The Japanese Yen (JPY) appreciated against the US Dollar (USD), with the USD/JPY pair declining to around 160.15 during Asian trading hours on Tuesday, ahead of the Bank of Japan's (BoJ) interest rate decision later in the day [1]. The Yen's strength was supported by news of a deal to reopen the Strait of Hormuz, following an agreement between the US and Iran. US President Donald Trump announced that Iran agreed not to ever have a nuclear weapon, and both Trump and Vice President JD Vance virtually signed the agreement to end a US blockade of Iranian ports, reopen the Strait of Hormuz, and initiate 60 days of nuclear negotiations. Iranian Parliament Speaker Mohammad Bagher Ghalibaf signed the document for Iran [1]. Hopes for a US-Iran peace agreement provided support to the Yen and acted as a headwind for the USD/JPY pair [1].
The BoJ is anticipated to raise interest rates to a 31-year high on Tuesday, marking a significant step in normalizing its monetary policy as it seeks to address price pressures stemming from the energy shock caused by the Iran war [1]. This would be another move away from the ultra-loose monetary policy that the BoJ has maintained since 2013, which included measures such as Quantitative and Qualitative Easing (QQE), negative interest rates, and yield curve control [1]. In March 2024, the BoJ lifted interest rates, signaling a retreat from its ultra-loose stance [1].
A notable development is that BoJ Governor Kazuo Ueda is hospitalized with an infected liver cyst, resulting in Deputy Governor Ryozo Himino chairing the meeting. This marks the first time since 1998 that a BoJ governor has missed a policy session. Deputy Governor Shinichi Uchida will handle the post-meeting press conference [1].

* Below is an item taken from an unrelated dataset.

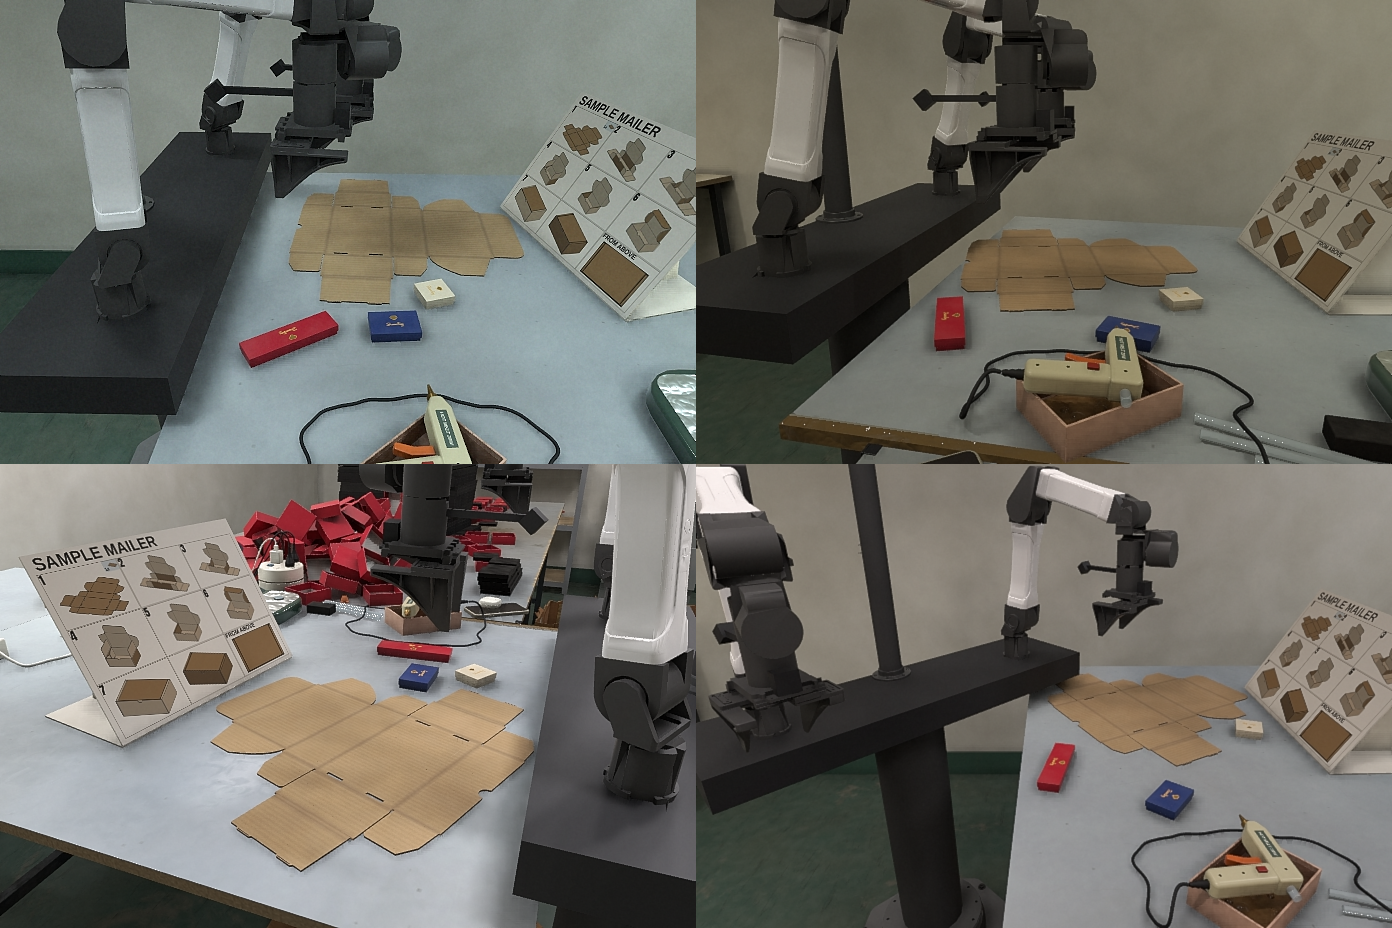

The BoJ's policy decisions have historically influenced the Yen's value, with previous stimulus measures causing depreciation against major currencies. The anticipated rate hike and policy normalization are seen as factors contributing to the Yen's recent strength [1].
CONCLUSION
The Japanese Yen gained ground ahead of a highly anticipated BoJ rate hike, supported by geopolitical developments and expectations of policy normalization. The market is closely watching the BoJ's decision, which could further impact the Yen's trajectory. The unusual absence of the BoJ governor adds an element of uncertainty to the proceedings.